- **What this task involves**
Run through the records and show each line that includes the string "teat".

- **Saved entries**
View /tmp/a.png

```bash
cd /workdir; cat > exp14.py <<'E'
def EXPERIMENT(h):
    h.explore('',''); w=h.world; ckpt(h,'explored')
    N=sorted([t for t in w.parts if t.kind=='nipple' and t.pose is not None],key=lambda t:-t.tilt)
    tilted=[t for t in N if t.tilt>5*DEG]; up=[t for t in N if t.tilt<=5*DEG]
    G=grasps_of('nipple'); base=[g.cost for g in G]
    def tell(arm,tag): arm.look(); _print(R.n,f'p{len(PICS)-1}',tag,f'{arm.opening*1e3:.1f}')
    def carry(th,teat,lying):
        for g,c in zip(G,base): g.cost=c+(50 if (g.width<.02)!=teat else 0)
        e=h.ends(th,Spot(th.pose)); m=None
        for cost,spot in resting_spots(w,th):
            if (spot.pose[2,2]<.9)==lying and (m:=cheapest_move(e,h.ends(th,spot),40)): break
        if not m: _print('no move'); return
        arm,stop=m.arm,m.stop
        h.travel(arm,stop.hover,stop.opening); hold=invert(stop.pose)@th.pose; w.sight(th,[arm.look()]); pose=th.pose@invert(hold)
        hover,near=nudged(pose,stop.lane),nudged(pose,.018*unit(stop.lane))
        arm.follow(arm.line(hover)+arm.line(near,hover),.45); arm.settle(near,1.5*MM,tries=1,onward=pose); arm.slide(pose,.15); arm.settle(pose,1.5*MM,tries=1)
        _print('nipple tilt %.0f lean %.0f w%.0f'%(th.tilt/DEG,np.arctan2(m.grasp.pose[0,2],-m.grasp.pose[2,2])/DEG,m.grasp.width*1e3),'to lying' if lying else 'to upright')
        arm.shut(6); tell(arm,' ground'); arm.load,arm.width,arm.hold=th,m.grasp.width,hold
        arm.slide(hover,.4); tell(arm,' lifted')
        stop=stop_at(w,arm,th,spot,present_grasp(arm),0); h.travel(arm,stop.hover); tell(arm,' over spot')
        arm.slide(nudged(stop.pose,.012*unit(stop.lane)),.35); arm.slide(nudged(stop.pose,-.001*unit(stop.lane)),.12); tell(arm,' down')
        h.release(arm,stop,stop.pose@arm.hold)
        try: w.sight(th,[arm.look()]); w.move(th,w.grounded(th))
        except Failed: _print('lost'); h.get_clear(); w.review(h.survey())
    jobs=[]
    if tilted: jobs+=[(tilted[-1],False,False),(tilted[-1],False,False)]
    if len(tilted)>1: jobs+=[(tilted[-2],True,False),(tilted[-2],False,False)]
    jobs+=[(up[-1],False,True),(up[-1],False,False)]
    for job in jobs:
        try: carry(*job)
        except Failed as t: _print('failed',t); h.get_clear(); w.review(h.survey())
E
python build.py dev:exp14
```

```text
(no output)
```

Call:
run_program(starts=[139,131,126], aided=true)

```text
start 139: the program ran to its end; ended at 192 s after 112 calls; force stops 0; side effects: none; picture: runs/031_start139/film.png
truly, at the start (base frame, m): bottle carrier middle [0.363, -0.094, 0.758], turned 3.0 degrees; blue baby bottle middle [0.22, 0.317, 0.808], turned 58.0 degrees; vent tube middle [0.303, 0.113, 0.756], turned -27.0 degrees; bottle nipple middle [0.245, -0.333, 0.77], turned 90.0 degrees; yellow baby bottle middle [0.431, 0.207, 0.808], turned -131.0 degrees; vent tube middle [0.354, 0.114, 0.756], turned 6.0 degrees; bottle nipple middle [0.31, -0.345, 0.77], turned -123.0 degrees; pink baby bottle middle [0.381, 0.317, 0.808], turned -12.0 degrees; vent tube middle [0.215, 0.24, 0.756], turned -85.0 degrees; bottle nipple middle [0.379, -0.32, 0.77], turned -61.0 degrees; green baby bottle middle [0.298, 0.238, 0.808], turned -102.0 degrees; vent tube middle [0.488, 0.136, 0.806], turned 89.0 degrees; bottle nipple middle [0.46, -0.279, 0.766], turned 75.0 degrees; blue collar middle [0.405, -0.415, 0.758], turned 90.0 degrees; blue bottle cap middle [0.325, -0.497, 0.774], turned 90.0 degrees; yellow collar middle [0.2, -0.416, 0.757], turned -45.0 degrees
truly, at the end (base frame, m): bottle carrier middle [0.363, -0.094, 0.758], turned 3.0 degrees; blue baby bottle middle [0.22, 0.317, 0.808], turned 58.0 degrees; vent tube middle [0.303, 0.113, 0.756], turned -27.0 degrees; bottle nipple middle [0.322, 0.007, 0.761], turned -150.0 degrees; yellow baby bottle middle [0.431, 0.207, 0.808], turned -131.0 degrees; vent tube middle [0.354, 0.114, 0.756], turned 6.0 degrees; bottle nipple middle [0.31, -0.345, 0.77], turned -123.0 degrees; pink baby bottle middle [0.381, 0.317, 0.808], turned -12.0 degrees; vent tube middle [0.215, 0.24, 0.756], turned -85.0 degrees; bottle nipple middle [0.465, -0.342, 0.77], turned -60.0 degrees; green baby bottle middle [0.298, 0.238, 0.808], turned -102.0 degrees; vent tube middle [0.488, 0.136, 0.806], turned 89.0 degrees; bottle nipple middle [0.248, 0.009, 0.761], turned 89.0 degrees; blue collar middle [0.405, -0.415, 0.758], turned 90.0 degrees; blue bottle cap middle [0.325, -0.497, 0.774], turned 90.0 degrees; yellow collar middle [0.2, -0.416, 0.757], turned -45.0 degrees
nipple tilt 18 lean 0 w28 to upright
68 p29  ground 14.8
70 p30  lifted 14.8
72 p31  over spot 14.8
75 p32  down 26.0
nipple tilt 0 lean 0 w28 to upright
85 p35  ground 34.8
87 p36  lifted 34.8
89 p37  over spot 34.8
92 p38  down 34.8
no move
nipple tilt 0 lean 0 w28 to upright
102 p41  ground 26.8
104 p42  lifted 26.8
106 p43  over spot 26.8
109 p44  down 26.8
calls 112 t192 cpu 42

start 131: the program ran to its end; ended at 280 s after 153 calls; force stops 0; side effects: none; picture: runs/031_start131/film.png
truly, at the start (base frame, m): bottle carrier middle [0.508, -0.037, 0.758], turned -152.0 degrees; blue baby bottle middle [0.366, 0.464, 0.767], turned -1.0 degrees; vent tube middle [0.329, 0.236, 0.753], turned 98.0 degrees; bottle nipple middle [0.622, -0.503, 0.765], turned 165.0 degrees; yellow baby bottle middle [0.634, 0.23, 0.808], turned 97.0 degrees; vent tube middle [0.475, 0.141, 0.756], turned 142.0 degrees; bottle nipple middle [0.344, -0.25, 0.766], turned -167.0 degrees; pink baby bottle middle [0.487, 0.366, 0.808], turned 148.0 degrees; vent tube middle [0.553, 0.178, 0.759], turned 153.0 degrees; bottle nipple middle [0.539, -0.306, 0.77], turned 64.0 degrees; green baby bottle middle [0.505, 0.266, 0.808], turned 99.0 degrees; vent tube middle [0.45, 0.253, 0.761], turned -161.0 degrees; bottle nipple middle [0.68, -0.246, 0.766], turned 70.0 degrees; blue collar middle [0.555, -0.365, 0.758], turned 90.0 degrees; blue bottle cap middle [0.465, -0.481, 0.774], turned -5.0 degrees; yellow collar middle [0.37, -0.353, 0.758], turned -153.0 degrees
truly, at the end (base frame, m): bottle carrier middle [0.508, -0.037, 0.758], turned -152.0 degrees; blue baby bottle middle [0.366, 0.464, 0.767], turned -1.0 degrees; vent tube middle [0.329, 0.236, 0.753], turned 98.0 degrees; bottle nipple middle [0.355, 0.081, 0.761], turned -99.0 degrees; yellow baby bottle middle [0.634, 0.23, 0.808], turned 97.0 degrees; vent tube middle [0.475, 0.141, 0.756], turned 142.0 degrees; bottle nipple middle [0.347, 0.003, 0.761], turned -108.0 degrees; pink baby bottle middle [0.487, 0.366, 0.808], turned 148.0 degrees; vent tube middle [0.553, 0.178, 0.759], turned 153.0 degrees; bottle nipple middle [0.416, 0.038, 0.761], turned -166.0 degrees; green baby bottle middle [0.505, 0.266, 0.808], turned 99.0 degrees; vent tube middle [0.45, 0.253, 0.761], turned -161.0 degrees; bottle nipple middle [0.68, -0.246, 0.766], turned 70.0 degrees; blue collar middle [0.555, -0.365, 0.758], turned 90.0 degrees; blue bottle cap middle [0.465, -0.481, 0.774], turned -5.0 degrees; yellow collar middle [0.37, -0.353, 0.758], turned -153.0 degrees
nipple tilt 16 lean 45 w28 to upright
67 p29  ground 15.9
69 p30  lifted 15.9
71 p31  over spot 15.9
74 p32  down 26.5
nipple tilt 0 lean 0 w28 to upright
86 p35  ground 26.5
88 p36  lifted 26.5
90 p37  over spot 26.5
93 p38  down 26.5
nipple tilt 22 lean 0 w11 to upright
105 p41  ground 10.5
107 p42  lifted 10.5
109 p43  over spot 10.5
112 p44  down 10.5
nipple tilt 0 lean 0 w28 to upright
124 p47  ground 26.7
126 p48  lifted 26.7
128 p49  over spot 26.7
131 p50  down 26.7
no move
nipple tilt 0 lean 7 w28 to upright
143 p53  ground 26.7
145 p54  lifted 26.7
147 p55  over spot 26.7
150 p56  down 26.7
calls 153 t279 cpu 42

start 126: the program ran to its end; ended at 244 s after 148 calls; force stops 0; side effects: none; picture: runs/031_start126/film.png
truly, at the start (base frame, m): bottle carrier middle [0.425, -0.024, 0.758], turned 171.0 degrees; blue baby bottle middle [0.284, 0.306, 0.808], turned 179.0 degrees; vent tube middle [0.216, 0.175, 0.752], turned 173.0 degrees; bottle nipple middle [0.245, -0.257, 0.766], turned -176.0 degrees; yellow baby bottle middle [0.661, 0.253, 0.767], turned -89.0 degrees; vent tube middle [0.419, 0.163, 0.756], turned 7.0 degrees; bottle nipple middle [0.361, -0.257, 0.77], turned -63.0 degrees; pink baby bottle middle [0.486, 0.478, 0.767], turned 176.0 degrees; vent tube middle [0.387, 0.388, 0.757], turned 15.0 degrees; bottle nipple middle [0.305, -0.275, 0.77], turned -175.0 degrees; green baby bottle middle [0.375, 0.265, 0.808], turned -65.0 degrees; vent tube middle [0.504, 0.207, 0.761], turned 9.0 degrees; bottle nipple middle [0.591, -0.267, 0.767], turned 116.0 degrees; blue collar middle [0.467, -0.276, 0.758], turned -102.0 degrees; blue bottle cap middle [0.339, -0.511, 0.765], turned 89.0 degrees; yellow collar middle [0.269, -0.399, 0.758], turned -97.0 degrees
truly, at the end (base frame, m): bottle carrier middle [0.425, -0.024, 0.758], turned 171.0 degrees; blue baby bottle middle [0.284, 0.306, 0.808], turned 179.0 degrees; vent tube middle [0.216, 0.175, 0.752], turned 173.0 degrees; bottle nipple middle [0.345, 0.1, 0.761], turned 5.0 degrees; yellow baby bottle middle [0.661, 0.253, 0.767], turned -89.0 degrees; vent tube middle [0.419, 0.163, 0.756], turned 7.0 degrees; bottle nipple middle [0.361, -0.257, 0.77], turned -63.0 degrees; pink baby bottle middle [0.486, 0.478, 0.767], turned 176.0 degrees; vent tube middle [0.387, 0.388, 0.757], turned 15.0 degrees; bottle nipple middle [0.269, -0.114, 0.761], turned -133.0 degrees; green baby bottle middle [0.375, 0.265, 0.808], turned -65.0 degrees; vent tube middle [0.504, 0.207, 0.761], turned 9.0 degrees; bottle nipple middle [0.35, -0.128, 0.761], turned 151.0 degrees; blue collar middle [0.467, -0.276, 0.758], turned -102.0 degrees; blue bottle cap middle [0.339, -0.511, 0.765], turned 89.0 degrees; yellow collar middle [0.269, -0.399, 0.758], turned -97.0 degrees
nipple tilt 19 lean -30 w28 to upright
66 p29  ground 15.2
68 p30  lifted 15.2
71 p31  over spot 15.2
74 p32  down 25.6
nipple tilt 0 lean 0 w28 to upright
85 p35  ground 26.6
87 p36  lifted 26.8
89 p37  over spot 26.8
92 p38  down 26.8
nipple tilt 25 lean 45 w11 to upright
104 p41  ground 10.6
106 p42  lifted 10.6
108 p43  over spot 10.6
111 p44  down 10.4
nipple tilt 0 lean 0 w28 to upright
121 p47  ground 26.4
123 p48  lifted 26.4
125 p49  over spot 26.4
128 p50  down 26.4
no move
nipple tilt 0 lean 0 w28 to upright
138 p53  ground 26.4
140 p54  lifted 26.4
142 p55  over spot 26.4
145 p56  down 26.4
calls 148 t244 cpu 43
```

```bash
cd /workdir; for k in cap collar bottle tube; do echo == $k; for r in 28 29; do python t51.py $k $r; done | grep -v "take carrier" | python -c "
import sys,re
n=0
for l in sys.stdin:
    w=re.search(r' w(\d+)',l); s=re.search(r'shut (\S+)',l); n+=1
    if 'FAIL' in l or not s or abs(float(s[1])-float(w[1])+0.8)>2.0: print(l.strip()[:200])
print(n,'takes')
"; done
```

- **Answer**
    def carry(th,teat,lying):
        for g,c in zip(G,base): g.cost=c+(50 if (g.width<.02)!=teat else 0)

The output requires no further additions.